My question is, whether the following code is valid:
template<int i> class Class
{
static_assert(sizeof(i) == 0, "Class instantiated with i != 1");
};
template<> class Class<1> {};
This snippet compiles with g++
. But clang++
is trapped by the static_assert
:
error: static_assert failed "Class instantiated with non-int type"
A template that uses a type instead of an int
like
template<typename T> class Class
{
static_assert(sizeof(T) == 0, "Class instantiated with non-int type");
};
template<> class Class<int> {};
is accepted by both compilers. Exactly the same pattern applies to function templates.
I found open-std.org::Non-dependent static_assert-declarations, but that does not seem to apply, because my static_assert
is dependent on the template parameter.
You may check the described behavior on godbolt.org
EDIT: As Johan Lundberg points out in the comment my question is wrong. Indeed sizeof(i)
does not depend on the template parameter. Also R.Sahu is completely right: It would make much more sense to assert i != 1
. For this again both compilers accept the code.
However, still the upper example compiles with g++
. As open-std.org::Non-dependent static_assert-declarations applies to that case (I apologize again for the wrong question in this respect): Is g++
actually wrong in compiling the code without error?
clang++ is right to reject your code, but g++ is not wrong to fail to catch the error; this is a "no diagnostic required" situation.

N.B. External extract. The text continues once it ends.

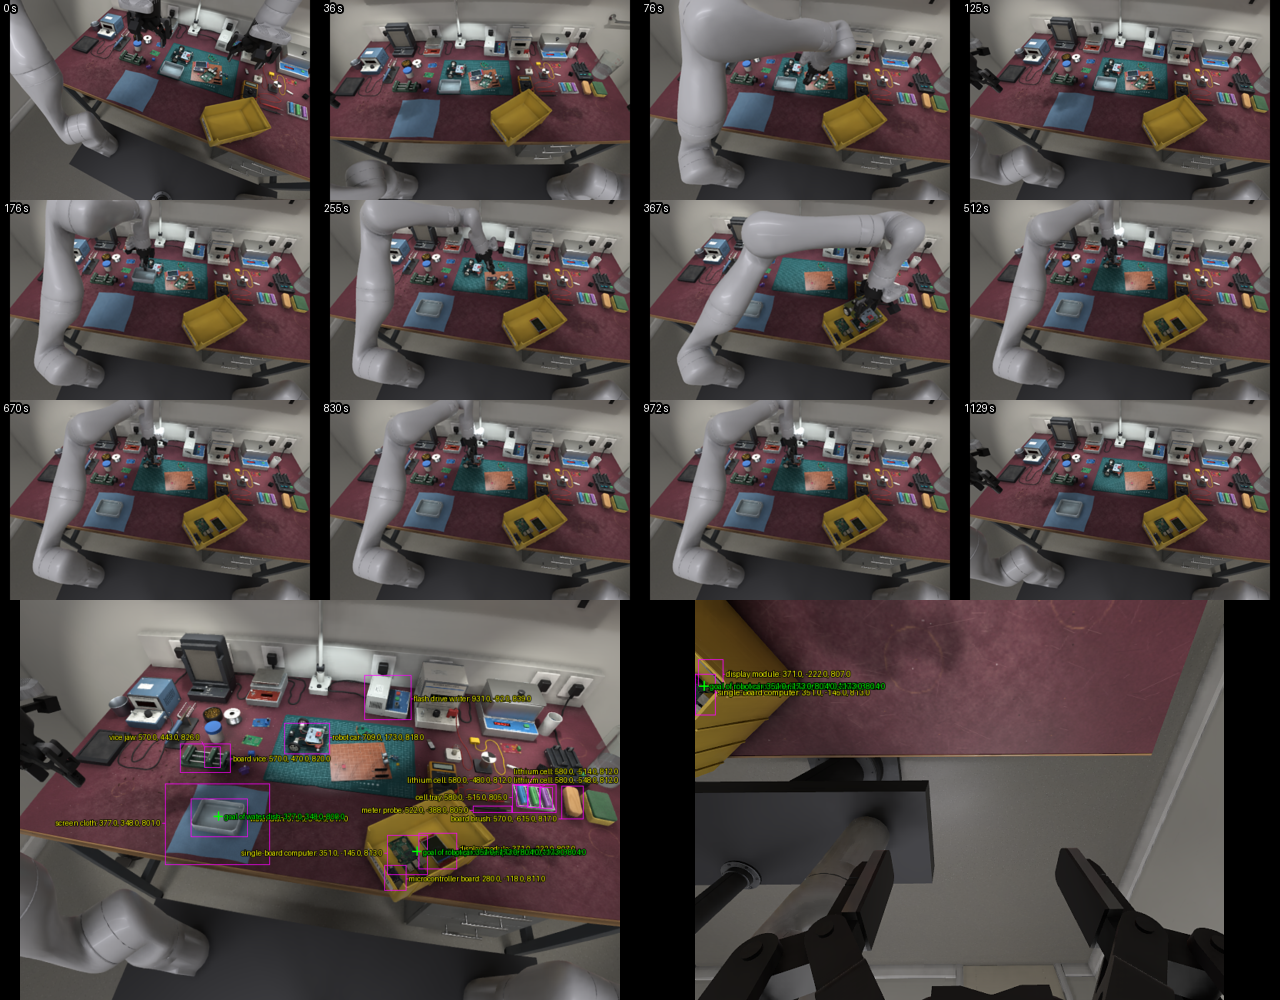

The Standard strictly defines expressions within a template as "type-dependent" and/or "value-dependent". Given template<int i>
, i
is value-dependent but not type-dependent.
[14.6.2.2/4]: Expressions of the following forms are never type-dependent (because the type of the expression cannot be dependent):
- ...
sizeof
unary-expression- ...
[14.6.2.3/2]: Expressions of the following form are value-dependent if the unary-expression or expression is type-dependent or the type-id is dependent:
sizeof
unary-expression- ...
So sizeof(i)
is not dependent.
Finally, 14.6/8 says:
If a hypothetical instantiation of a template immediately following its definition would be ill-formed due to a construct that does not depend on a template parameter, the program is ill-formed; no diagnostic is required.